O relator Dias Toffoli e o presidente do Supremo Lewandoski entenderam que é legal e constitucional excluir dos debates. Rosa Weber falou que poderia-se questionar o direito de veto de dois terços dos partidos aptos ao debate e Barroso, com muitas críticas de outros ministros, tentou determinar uma fórmula que permitisse às emissoras escolherem candidatos visando audiência. Barroso usou diversas vezes como argumento as fortes candidaturas do PSOL em São Paulo e no Rio de Janeiro. A militância desse partido muito comemorou essas menções nas redes sociais, mas tal regra, que dificilmente será aprovada amanhã e ainda faculta à Globo se ela convidaria ou não (a mesma Globo que apagou e escondeu Tarcísio, candidato a governador do PSOL no Rio em 2014), deixaria o mesmo partido de fora em boa parte do país, sem nem falar do PSTU, PCB e PCO. Ou seja, o gesto “democrático” de Barroso é de que quando um candidato for muito forte segundo o Ibope, Datafolha, etc, ele pode ser convidado se a emissora quiser, sem direito a veto. Mas e se ele não for forte de antemão, a população está vedada de ouvir a esquerda?

Segundo nossos nobres juízes, nunca votados por ninguém, sim, a esquerda pode sim ser excluída. Tem poucos votos e é, segundo os nobres não votados juízes, pouco representativa, logo pode ser alvo de medidas antidemocráticas que tornem ainda mais difícil mostrar suas ideias e, portanto, de ser votada. Como várias vezes os ministros argumentaram, para eles o problema do país é o pluri-partidarismo. Sim, isso mesmo aos nobres senhores sem voto: o problema é que existe pluralidade de agremiações partidárias. Talvez anseiem um modelo bipartidário como o ianque ou mesmo algum modelo pátrio pretérito como o da Arena e MDB.

A classe dominante brasileira faz de suas instituições uma imagem e semelhança de sua decadência e podridão, sempre e cada vez mais temerosa das massas e sua participação na política. Fazem uma “democracia”, que não é só uma democracia dos subornos de Lava Jatos e Merendões, mas de impedimento a qualquer igualdade de condições nos pleitos supostamente democráticos, para tentar impedir que surja alguma alternativa à esquerda em meio à crise.

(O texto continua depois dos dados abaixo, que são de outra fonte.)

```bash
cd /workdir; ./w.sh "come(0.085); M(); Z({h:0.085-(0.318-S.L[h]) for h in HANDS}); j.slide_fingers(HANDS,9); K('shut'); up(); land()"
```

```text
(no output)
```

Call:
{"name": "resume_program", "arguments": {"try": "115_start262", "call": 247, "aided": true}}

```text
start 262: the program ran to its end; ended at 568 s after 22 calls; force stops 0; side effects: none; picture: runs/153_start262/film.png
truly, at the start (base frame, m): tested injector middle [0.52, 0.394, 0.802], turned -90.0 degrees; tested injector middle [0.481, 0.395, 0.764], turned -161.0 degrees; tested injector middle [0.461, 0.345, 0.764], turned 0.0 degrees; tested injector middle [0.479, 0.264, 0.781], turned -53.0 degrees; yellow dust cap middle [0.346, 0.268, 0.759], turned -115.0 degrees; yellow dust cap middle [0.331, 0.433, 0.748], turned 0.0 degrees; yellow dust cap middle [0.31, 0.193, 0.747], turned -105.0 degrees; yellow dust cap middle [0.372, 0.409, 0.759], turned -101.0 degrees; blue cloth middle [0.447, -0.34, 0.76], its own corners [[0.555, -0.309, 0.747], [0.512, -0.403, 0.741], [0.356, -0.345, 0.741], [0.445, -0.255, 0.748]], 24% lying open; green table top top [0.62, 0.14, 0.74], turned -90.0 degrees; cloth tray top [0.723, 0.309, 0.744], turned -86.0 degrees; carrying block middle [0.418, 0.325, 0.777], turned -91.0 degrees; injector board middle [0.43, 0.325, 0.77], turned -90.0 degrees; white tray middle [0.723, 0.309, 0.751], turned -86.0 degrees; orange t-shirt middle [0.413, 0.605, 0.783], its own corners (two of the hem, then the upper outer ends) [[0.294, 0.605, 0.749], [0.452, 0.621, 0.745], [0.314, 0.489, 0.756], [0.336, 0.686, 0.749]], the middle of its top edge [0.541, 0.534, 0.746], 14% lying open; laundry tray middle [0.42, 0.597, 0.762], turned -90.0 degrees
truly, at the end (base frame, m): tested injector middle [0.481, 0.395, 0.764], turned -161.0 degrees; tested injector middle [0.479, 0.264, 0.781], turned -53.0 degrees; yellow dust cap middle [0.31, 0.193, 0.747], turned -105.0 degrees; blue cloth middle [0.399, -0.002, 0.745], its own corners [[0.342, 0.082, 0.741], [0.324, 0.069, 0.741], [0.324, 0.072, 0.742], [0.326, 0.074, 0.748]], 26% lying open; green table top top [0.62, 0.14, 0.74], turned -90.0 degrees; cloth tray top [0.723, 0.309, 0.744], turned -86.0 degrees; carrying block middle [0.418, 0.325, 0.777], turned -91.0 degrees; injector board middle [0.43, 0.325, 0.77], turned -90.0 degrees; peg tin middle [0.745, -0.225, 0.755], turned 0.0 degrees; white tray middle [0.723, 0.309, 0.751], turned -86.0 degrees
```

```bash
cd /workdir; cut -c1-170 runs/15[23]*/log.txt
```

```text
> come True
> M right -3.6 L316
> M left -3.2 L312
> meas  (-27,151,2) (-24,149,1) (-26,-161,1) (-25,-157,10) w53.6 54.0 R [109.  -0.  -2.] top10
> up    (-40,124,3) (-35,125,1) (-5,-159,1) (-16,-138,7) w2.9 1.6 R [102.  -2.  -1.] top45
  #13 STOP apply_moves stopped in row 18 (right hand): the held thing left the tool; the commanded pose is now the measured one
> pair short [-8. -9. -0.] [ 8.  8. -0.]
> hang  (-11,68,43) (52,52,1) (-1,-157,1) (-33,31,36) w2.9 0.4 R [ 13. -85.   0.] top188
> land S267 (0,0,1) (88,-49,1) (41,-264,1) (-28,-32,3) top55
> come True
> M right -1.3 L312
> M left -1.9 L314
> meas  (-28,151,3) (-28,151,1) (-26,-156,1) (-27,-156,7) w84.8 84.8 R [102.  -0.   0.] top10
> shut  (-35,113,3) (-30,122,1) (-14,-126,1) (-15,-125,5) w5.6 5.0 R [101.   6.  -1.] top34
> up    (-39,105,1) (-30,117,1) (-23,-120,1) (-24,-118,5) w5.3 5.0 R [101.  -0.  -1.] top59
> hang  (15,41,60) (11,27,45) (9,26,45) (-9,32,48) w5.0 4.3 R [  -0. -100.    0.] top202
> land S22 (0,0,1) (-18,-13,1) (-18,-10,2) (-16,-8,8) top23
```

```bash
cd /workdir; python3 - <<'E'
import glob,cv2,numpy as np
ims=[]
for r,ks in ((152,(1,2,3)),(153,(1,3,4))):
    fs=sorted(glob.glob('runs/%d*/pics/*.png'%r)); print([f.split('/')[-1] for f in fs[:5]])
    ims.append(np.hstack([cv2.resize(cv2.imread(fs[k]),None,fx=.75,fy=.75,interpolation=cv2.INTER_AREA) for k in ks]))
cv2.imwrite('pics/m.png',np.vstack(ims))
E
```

Um dos grandes modelos pretéritos para o que se convencionou chamar de democracias modernas foi preconizado por um nobre francês elogioso dos EUA, Alexis de Tocqueville. Ele dizia (com diversas falsificações, é fato, lá nos idos de 1835) que aquele país exibia “igualdade de condições” a seus cidadãos (os escravos pouco lhe importava) e que adotava “soluções aristocráticas para males democráticos” ao colocar um aristocrático Senado a conter “excessos” populares da Câmara. Aquelas afirmações, cheias de falsidades no século XIX, são uma completa piada em um país como o nosso onde os trabalhadores são praticamente proibidos de formar um novo partido, e se o conseguirem terão democráticos 5 segundos de tempo de televisão. Para os problemas oligárquicos de uma casta política cheia de supersalários, benefícios, auxílios gravata, paletó, e mil coisitas mais, legais e corruptas, adotam uma saída ainda mais oligárquica para seus males oligárquicos.

Aqueles que não tem voto, ou seja são a própria definição de oligarquia, o “governo de poucos”, como é um super-poderoso, arbitrário e não votado STF, a determinar quem pode e quem não pode ter acesso a tempo de TV, aos debates.

Vitoriosos em sua empreitada de excluir e fechar portas à esquerda, a oligarquia ri na noite de hoje. Sua vitória pode, no longo prazo, lhe custar uma ainda maior crise de representatividade.